“Das Wort 'Feministin' selbst ist für viele Frauen abstoßend; sie verbinden es mit wenig weiblichen und männlichen Frauen.”
— Simone de Beauvoir, 1908 – 1986
In Simone de Beauvoirs Stimme — eine KI-Reflexion
Ich erinnere mich noch gut, wie dieses Missverständnis mich damals traf. Es zeigt, wie tief die Angst sitzt, sich von den Erwartungen zu lösen, die uns seit Kindheit einprägen. Eine Frau, die für ihre Freiheit eintritt, wird schnell als Bedrohung gesehen – nicht für die Männer, sondern für das Bild, das andere von ihr haben. Dabei ist es genau diese Freiheit, die uns erst wirklich zu uns selbst machen kann.
Was bedeutet dieses Zitat?
Die Scheu vor dem Begriff „Feministin“ offenbart eine tiefe gesellschaftliche Verunsicherung. Simone de Beauvoir zeigt hier, wie sehr Frauen internalisiert haben, dass Emanzipation mit einem Bruch zu traditionellen Weiblichkeitsbildern einhergeht. Das Wort löst Abneigung aus, weil es mit Klischees beladen ist: Die Feministin gilt als kämpferisch, unnachgiebig, vielleicht sogar als „unweiblich“ – als ob Gleichberechtigung nur um den Preis der Anpassung an männliche Normen zu haben wäre. Doch genau diese Abwehrhaltung entlarvt das Dilemma: Die Angst vor dem Label verrät die Angst vor der Freiheit, sich jenseits vorgeprägter Rollen zu definieren.

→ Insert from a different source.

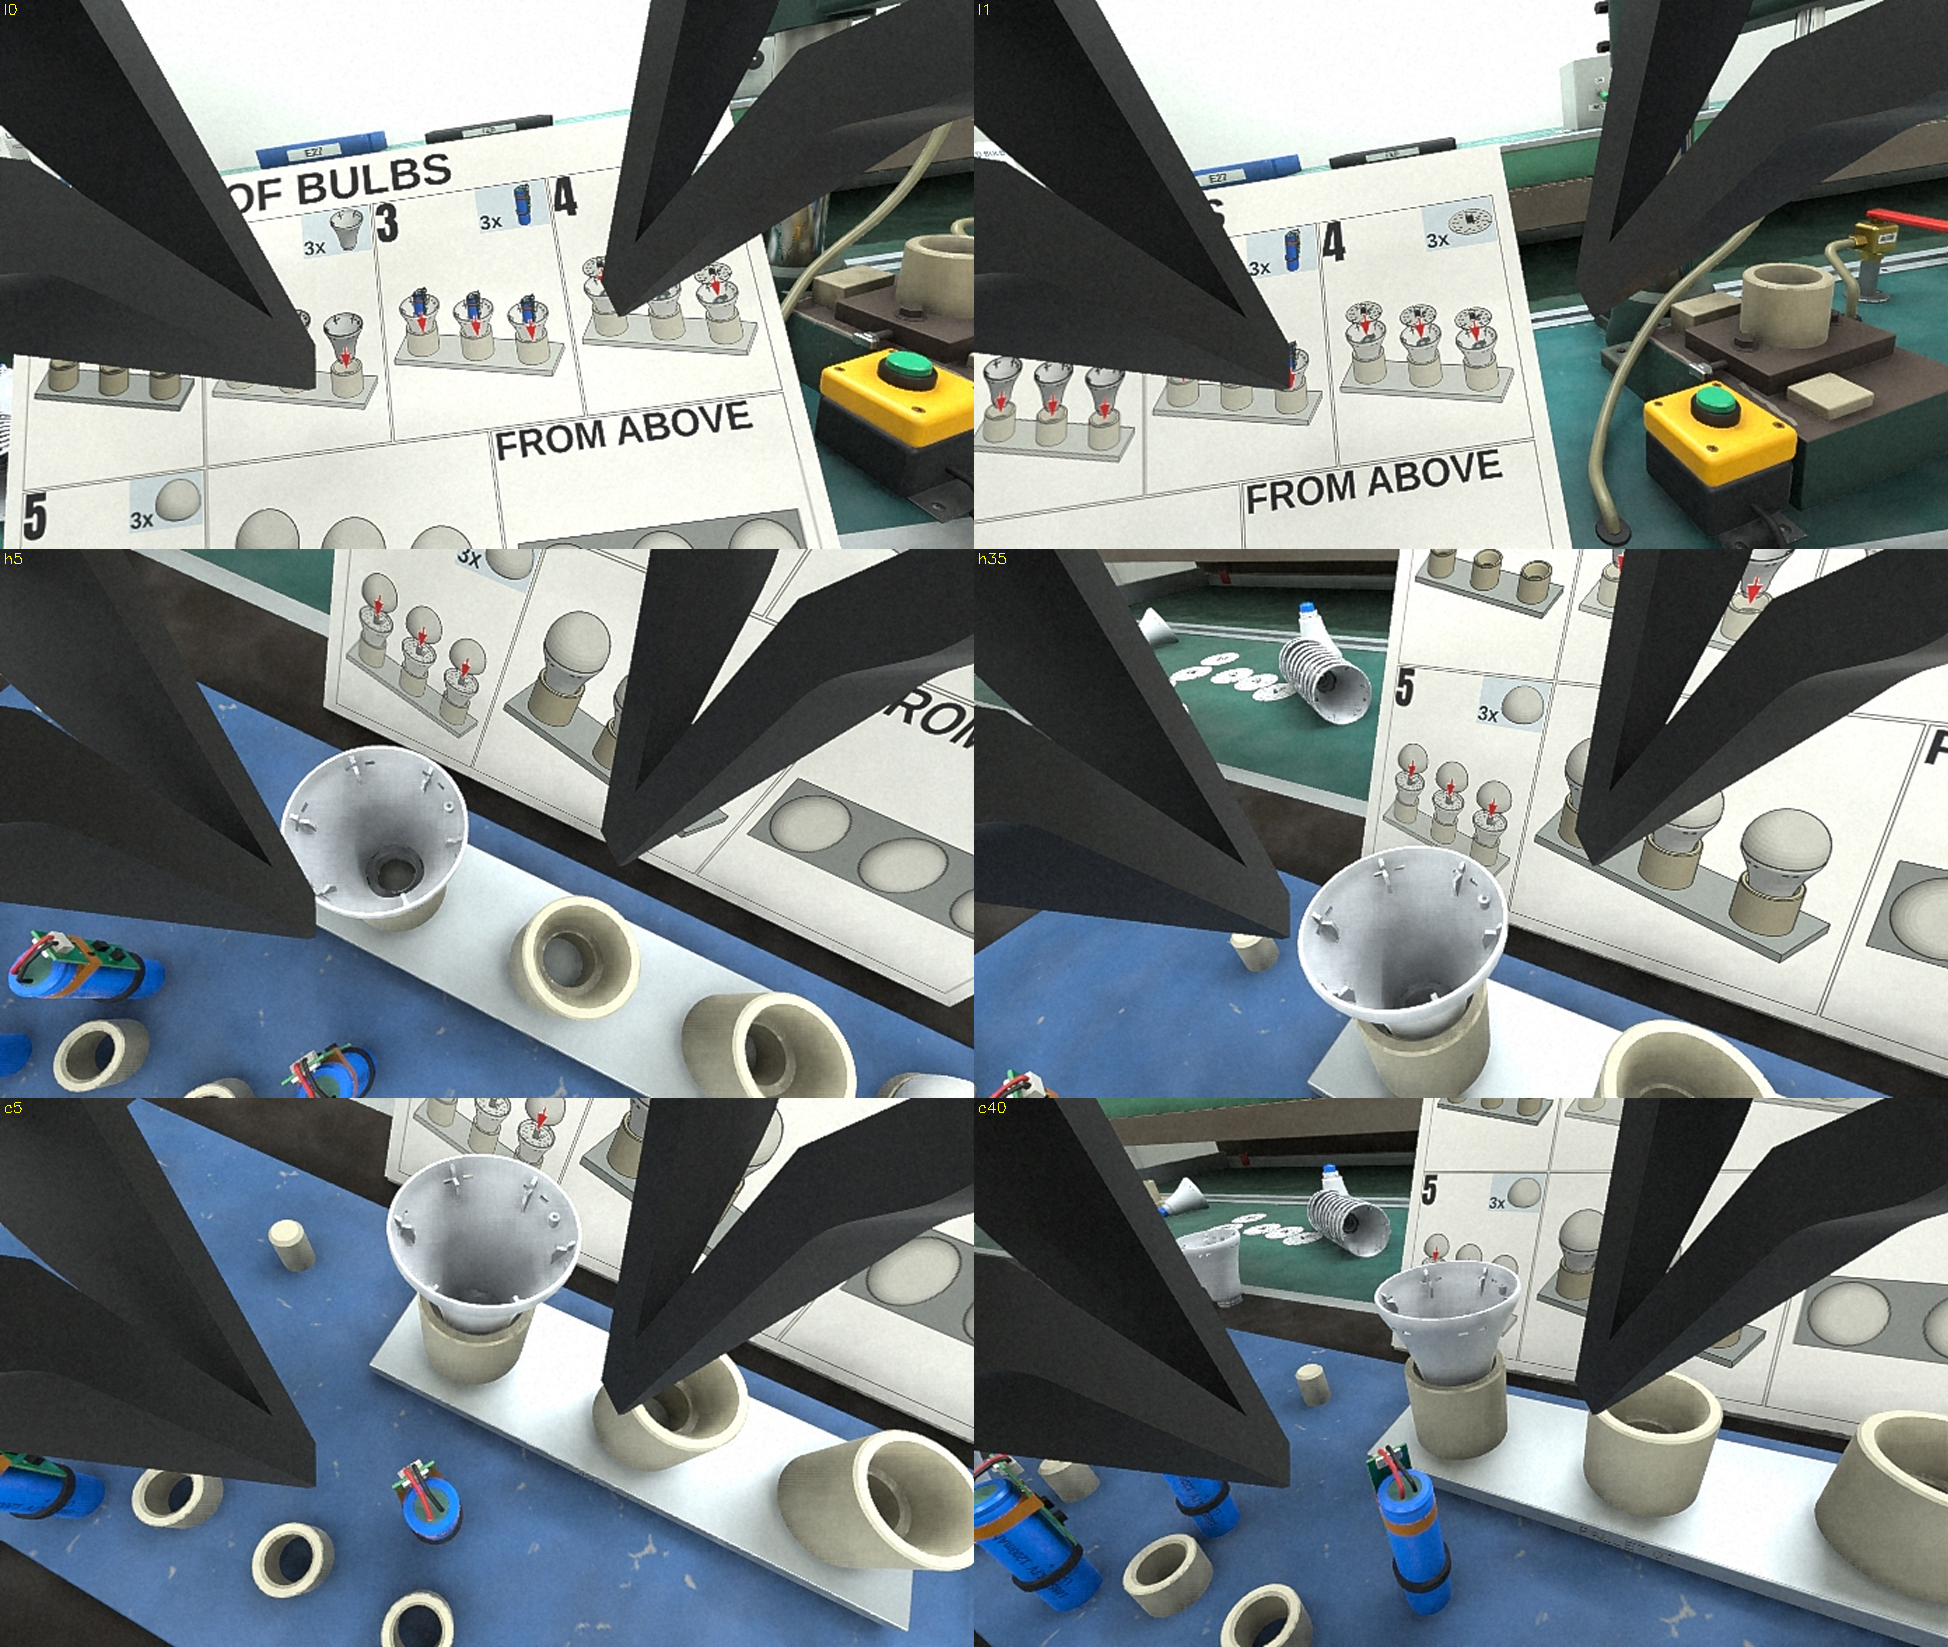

In den Jahren nach dem Zweiten Weltkrieg, als Beauvoir Das andere Geschlecht schrieb, war die Diskussion über Frauenrechte noch stark von konservativen Vorstellungen geprägt. Ihre Analyse, dass „man nicht als Frau geboren wird, sondern zur Frau gemacht wird“, provozierte, weil sie die Biologie als Schicksal entlarvte. In einer Zeit, in der die bürgerliche Familie als Keimzelle der Gesellschaft galt, war der Vorwurf, Feministinnen seien „männlich“, ein wirksames Mittel, um Kritik an der Geschlechterordnung zu diskreditieren. Beauvoir selbst erlebte diese Ablehnung am eigenen Leib – ihre intellektuelle Radikalität und ihr unkonventionelles Leben mit Jean-Paul Sartre passten nicht ins Bild der „anständigen“ Frau. Doch gerade diese Spannung zwischen gesellschaftlicher Erwartung und individueller Selbstbestimmung trieb ihr Denken an, wie sie auch in Für eine Moral der Ambiguität betont: Freiheit ist immer auch die Bereitschaft, Widersprüche auszuhalten.
Heute hat sich der Diskurs weiterentwickelt, doch die grundsätzliche Skepsis bleibt. Wenn eine Frau sich als Feministin bezeichnet, wird sie oft noch immer mit Vorurteilen konfrontiert – mal als „überempfindlich“, mal als „aggressiv“. Die Lösung liegt nicht darin, den Begriff zu vermeiden, sondern ihn neu zu besetzen. Eine moderne Feministin kann weich und entschlossen, emotional und rational, traditionell und revolutionär sein. Der Schlüssel ist, die starren Kategorien aufubrechen, die Beauvoir schon vor Jahrzehnten anprangerte. Statt sich von Klischees einschüchtern zu lassen, gilt es, sie zu hinterfragen: Warum sollte Gleichberechtigung mit einem Verlust an Weiblichkeit einhergehen? Die wahre Provokation liegt nicht im Label, sondern in der Weigerung, sich in Schubladen pressen zu lassen.
Weitere Zitate von Simone de Beauvoir
- “Man wird nicht geboren, sondern man wird, eine Frau.”
- “Der Körper der Frau ist ein mysteriöser Körper, gestört, geheimnisvoll, bedrohlich, zu beherrschen, zu vergewaltigen, zu besitzen.”
- “Die Frau, die nachgibt und sich ergibt, kann nichts erhalten; sie kann einen Sieg nicht teilen, den sie nicht mitgestaltet hat.”